特に朝夕のまずめ時、バスが水面を意識してベイトフィッシュや虫を追いかけている時間帯に絶大な効果を発揮します。

この釣りの最大の魅力は、水面が爆発するエキサイティングなバイトシーンが丸見えであることです。

心臓が飛び出るようなバイトの瞬間は、一度味わうと病みつきになること間違いありません。

ポッパーやペンシルベイト、羽根モノなど様々な種類があり、それぞれが出す音や波紋でバスにアピールします。

効率よく探る巻き物系ルアー

巻き物系ルアーとは、リールを巻くことでルアー自体がアクションし、広範囲のバスにアピールできるルアーの総称です。

夏のバスは高水温を避けて日陰や流れのある場所に移動しますが、朝夕の捕食タイムには広範囲に散らばることもあります。

そんな状況で広範囲に散らばった高活性なバスをスピーディーに探せるのが、巻き物系ルアーの最大の強みです。

このような役割を持つルアーは「サーチベイト」とも呼ばれ、その日のバスの居場所を効率的に見つけ出すのに役立ちます。

代表的なものに、一定の層を泳ぐクランクベイトや、強い波動とフラッシングでアピールするスピナーベイトなどがあります。

じっくり誘うワームの釣り

ワームはソフトプラスチック素材でできたルアーで、その柔らかさと多彩な形状で、より自然な誘いが可能です。
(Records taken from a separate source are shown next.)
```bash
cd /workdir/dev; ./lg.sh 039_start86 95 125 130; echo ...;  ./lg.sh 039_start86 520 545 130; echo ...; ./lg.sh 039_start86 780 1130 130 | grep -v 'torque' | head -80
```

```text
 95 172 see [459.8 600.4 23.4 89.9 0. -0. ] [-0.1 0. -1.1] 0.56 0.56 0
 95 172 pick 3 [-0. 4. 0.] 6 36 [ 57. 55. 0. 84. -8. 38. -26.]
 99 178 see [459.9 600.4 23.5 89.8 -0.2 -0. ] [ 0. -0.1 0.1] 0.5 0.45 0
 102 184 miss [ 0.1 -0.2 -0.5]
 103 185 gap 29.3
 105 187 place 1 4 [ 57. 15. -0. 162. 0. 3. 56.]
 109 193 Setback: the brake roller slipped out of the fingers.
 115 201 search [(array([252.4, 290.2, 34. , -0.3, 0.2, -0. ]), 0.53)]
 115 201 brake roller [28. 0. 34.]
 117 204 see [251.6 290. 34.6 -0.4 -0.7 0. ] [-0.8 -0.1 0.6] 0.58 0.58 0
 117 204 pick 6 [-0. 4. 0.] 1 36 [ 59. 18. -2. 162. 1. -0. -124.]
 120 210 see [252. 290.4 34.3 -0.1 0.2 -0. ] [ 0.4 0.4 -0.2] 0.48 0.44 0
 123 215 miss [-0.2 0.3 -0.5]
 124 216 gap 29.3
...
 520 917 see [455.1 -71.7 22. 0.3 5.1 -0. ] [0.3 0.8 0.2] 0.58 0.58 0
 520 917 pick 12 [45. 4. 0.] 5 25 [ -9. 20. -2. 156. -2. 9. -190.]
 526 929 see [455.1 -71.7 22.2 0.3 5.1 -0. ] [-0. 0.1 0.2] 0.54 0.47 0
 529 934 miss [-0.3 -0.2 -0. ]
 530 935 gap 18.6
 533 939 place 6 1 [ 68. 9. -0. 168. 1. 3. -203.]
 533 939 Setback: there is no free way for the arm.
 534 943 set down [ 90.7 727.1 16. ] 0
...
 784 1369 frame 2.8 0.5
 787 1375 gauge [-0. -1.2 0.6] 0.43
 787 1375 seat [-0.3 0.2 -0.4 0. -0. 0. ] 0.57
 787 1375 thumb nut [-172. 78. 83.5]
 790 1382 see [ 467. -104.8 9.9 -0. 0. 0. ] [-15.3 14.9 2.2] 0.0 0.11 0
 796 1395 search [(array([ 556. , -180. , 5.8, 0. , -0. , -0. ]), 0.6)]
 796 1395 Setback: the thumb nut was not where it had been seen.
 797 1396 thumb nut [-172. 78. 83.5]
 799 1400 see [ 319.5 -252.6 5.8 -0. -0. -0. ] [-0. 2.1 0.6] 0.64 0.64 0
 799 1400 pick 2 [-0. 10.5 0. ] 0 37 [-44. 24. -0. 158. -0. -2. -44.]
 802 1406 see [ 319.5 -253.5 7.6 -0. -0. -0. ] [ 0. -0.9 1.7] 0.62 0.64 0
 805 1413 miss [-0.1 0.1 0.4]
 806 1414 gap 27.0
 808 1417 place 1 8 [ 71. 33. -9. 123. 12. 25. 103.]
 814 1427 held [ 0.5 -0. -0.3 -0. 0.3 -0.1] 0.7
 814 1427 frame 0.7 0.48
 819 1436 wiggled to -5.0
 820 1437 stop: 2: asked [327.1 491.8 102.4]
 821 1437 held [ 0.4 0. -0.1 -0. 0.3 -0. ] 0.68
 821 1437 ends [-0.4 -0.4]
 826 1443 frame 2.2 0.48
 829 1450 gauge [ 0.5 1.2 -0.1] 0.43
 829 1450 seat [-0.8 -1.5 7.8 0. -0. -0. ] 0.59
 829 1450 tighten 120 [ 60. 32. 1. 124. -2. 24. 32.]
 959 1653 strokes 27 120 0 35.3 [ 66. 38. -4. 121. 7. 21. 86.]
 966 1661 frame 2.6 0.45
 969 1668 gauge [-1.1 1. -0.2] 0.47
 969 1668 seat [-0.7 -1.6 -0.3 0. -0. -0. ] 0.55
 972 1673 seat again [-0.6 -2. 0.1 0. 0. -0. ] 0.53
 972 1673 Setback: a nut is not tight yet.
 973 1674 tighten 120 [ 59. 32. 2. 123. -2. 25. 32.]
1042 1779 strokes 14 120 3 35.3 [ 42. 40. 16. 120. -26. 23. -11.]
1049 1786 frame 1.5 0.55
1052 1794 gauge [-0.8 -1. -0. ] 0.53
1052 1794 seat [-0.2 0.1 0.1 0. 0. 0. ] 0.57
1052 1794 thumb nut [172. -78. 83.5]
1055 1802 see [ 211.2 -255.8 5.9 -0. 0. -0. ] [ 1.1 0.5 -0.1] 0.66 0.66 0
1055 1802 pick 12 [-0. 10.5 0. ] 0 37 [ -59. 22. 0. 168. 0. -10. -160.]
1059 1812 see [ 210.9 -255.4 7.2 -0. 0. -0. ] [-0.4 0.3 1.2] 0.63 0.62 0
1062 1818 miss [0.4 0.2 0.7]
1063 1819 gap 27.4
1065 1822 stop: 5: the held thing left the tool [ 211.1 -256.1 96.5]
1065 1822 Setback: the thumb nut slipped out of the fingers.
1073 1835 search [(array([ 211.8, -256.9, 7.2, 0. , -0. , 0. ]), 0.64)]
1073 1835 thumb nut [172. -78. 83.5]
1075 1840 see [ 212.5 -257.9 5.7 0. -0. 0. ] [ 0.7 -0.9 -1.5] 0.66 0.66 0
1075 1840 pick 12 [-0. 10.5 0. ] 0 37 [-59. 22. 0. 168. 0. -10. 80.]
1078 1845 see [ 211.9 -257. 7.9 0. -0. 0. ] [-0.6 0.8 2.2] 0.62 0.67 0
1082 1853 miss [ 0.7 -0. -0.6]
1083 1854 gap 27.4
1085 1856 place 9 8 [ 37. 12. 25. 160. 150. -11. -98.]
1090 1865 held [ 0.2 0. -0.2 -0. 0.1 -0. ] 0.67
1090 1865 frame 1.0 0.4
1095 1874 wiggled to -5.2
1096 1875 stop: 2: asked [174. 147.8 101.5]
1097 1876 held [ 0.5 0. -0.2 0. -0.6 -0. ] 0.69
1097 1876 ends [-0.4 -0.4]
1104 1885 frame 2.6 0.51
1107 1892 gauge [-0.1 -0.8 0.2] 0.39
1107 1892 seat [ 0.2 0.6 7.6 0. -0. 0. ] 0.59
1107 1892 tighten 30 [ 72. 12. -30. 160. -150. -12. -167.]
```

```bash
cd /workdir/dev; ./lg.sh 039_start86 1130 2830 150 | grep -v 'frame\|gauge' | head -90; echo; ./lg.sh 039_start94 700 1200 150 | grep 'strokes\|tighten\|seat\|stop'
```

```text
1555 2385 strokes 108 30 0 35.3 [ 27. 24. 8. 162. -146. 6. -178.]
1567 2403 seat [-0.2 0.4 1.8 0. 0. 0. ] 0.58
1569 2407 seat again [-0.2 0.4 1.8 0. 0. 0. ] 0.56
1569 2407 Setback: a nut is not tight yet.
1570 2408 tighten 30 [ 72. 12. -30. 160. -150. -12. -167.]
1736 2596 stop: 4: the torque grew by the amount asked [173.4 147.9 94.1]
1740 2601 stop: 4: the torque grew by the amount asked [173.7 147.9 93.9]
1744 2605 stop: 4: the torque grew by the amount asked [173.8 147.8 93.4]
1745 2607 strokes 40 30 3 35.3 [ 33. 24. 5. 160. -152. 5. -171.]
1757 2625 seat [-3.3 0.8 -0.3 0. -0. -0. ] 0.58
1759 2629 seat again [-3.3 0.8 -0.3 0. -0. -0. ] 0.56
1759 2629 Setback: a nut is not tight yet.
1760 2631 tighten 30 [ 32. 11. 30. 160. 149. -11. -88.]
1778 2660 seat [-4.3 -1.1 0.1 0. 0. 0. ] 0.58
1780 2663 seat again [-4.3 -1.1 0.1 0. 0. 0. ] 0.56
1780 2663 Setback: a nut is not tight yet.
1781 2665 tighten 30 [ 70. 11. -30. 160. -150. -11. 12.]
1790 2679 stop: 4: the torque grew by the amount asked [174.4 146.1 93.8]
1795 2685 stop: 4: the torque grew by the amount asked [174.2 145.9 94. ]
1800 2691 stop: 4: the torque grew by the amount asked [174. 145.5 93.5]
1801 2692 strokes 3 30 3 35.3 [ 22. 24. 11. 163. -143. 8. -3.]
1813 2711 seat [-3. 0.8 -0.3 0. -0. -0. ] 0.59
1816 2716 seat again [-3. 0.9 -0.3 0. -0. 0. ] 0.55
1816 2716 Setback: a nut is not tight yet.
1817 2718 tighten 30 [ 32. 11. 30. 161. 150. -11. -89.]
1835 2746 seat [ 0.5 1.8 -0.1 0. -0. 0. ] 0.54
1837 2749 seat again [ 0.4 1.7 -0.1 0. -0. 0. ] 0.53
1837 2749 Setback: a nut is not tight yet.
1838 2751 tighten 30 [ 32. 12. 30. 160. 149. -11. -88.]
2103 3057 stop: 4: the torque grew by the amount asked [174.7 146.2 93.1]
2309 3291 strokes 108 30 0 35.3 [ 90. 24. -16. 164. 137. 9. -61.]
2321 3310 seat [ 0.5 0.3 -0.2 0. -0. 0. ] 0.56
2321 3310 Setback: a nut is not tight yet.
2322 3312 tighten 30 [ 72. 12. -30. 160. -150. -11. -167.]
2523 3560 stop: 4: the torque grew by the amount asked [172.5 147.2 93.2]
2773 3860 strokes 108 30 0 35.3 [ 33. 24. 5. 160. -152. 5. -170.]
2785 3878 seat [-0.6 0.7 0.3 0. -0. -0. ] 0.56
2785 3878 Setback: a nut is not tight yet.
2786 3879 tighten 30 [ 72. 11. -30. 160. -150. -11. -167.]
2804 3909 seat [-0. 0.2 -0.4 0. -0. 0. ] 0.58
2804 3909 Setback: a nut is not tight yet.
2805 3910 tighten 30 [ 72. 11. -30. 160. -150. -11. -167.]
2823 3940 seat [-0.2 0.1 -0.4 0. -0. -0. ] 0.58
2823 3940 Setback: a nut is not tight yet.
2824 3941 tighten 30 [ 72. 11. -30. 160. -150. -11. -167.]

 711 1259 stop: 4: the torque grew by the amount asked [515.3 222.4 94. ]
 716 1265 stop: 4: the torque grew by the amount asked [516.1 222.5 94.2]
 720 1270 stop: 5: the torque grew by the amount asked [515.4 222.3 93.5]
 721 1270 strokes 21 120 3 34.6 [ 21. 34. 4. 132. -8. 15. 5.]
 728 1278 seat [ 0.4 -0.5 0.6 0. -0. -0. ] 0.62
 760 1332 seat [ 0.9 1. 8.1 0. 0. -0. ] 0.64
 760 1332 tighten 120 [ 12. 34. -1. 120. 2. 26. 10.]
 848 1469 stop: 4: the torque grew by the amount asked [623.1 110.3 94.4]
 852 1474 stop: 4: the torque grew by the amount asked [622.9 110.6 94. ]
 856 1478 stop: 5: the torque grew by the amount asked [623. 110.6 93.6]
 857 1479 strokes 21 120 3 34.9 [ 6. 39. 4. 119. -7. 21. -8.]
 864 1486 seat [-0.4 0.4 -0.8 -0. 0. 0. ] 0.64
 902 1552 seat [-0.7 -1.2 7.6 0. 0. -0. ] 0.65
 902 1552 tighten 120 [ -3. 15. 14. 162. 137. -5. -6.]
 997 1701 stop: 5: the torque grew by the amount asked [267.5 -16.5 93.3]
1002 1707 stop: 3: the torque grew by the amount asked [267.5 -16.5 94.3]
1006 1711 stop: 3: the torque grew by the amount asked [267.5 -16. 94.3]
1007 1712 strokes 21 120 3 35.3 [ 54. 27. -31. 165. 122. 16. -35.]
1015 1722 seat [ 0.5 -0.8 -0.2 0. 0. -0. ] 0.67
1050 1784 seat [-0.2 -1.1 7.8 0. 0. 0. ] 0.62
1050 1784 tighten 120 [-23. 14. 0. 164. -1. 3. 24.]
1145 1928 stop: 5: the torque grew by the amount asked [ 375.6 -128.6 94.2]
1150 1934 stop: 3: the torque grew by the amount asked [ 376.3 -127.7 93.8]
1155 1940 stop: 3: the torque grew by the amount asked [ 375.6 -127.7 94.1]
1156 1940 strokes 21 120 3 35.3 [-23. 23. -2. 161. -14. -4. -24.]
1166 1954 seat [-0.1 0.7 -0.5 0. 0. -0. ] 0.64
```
日中の厳しい暑さでバスの活性が下がり、シェードの奥や障害物の陰に隠れてしまったようなタフな状況でこそ真価を発揮します。

何を投げても全く反応がない…」そんな時に試してほしいのがワームの釣りです。

ノーシンカーリグやテキサスリグ、ダウンショットリグなど、様々な仕掛け(リグ)を使い分けることで、あらゆる状況に対応できます。

スレたバスや低活性のバスにも口を使わせる最終兵器として、タックルボックスに必ず忍ばせておきたいタイプです。

まとめ

夏のバス釣りは、高水温という厳しい条件下で行うため、バスの行動パターンを理解することが最も重要です。バスの居場所となる「シェード」「カレント」「ベイト」の3大要素を意識することで、釣果は大きく変わります。

朝まずめはトップウォーター、日中はカバー撃ち、夕まずめは巻き物といったように、時間帯やフィールドの状況に合わせた的確なルアーセレクトが攻略の鍵となります。ウィードにはフロッグ、流れ込みにはI字系ルアーなど、本記事で紹介したルアーを使い分けてください。

状況判断こそが夏のバス釣りの醍醐味です。この記事を参考に、タフな夏のフィールドを攻略し、価値ある一匹をぜひキャッチしてください。